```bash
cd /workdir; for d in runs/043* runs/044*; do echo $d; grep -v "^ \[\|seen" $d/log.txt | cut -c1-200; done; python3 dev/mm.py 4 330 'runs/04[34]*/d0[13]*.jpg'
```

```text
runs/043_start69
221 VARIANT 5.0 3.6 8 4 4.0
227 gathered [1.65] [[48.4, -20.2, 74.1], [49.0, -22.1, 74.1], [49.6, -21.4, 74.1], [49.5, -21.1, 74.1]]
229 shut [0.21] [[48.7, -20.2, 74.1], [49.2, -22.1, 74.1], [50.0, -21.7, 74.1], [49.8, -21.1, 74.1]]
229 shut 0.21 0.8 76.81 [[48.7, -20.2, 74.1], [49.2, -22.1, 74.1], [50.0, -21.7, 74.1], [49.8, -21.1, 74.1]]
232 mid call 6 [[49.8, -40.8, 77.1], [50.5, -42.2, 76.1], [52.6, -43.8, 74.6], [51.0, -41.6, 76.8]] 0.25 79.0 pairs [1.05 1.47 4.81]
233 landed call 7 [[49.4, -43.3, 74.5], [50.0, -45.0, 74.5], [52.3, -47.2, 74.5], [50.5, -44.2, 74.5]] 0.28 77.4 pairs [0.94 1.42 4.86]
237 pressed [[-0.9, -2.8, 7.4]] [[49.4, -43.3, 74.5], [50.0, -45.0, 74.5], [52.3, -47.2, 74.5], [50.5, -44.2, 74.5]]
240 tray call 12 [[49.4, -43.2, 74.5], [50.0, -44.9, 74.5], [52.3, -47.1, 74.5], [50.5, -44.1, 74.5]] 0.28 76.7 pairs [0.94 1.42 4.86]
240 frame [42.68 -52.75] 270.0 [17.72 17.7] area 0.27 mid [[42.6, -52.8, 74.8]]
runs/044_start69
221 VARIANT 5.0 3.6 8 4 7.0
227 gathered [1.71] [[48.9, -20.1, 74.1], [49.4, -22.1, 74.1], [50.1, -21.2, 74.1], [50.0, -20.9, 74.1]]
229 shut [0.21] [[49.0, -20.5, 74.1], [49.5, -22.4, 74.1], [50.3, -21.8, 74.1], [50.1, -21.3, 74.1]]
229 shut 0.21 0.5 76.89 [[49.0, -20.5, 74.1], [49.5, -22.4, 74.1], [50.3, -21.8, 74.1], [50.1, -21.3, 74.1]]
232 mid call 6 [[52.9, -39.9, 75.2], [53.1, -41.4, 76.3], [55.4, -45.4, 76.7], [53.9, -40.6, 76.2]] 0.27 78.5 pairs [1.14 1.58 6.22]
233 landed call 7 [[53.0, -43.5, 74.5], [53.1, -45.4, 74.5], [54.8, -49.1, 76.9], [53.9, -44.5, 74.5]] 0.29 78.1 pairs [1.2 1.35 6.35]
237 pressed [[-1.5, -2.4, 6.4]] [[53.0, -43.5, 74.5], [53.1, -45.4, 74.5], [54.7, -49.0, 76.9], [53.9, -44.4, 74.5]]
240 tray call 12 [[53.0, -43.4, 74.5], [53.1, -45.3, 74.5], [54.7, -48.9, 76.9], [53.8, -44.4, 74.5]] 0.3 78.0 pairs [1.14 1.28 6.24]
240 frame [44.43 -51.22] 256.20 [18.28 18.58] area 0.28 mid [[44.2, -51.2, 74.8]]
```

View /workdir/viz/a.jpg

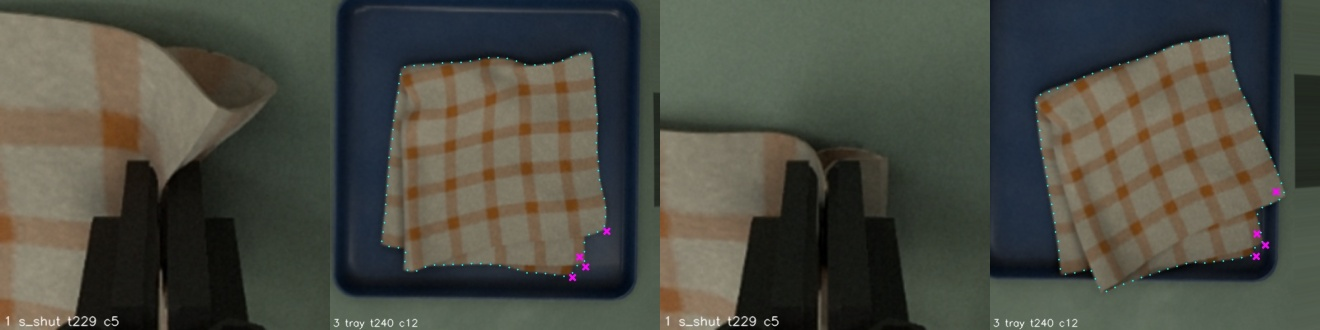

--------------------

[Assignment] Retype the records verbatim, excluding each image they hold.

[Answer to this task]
```bash
cd /workdir; for d in runs/043* runs/044*; do echo $d; grep -v "^ \[\|seen" $d/log.txt | cut -c1-200; done; python3 dev/mm.py 4 330 'runs/04[34]*/d0[13]*.jpg'
```

```text
runs/043_start69
221 VARIANT 5.0 3.6 8 4 4.0
227 gathered [1.65] [[48.4, -20.2, 74.1], [49.0, -22.1, 74.1], [49.6, -21.4, 74.1], [49.5, -21.1, 74.1]]
229 shut [0.21] [[48.7, -20.2, 74.1], [49.2, -22.1, 74.1], [50.0, -21.7, 74.1], [49.8, -21.1, 74.1]]
229 shut 0.21 0.8 76.81 [[48.7, -20.2, 74.1], [49.2, -22.1, 74.1], [50.0, -21.7, 74.1], [49.8, -21.1, 74.1]]
232 mid call 6 [[49.8, -40.8, 77.1], [50.5, -42.2, 76.1], [52.6, -43.8, 74.6], [51.0, -41.6, 76.8]] 0.25 79.0 pairs [1.05 1.47 4.81]
233 landed call 7 [[49.4, -43.3, 74.5], [50.0, -45.0, 74.5], [52.3, -47.2, 74.5], [50.5, -44.2, 74.5]] 0.28 77.4 pairs [0.94 1.42 4.86]
237 pressed [[-0.9, -2.8, 7.4]] [[49.4, -43.3, 74.5], [50.0, -45.0, 74.5], [52.3, -47.2, 74.5], [50.5, -44.2, 74.5]]
240 tray call 12 [[49.4, -43.2, 74.5], [50.0, -44.9, 74.5], [52.3, -47.1, 74.5], [50.5, -44.1, 74.5]] 0.28 76.7 pairs [0.94 1.42 4.86]
240 frame [42.68 -52.75] 270.0 [17.72 17.7] area 0.27 mid [[42.6, -52.8, 74.8]]
runs/044_start69
221 VARIANT 5.0 3.6 8 4 7.0
227 gathered [1.71] [[48.9, -20.1, 74.1], [49.4, -22.1, 74.1], [50.1, -21.2, 74.1], [50.0, -20.9, 74.1]]
229 shut [0.21] [[49.0, -20.5, 74.1], [49.5, -22.4, 74.1], [50.3, -21.8, 74.1], [50.1, -21.3, 74.1]]
229 shut 0.21 0.5 76.89 [[49.0, -20.5, 74.1], [49.5, -22.4, 74.1], [50.3, -21.8, 74.1], [50.1, -21.3, 74.1]]
232 mid call 6 [[52.9, -39.9, 75.2], [53.1, -41.4, 76.3], [55.4, -45.4, 76.7], [53.9, -40.6, 76.2]] 0.27 78.5 pairs [1.14 1.58 6.22]
233 landed call 7 [[53.0, -43.5, 74.5], [53.1, -45.4, 74.5], [54.8, -49.1, 76.9], [53.9, -44.5, 74.5]] 0.29 78.1 pairs [1.2 1.35 6.35]
237 pressed [[-1.5, -2.4, 6.4]] [[53.0, -43.5, 74.5], [53.1, -45.4, 74.5], [54.7, -49.0, 76.9], [53.9, -44.4, 74.5]]
240 tray call 12 [[53.0, -43.4, 74.5], [53.1, -45.3, 74.5], [54.7, -48.9, 76.9], [53.8, -44.4, 74.5]] 0.3 78.0 pairs [1.14 1.28 6.24]
240 frame [44.43 -51.22] 256.20 [18.28 18.58] area 0.28 mid [[44.2, -51.2, 74.8]]
```

View /workdir/viz/a.jpg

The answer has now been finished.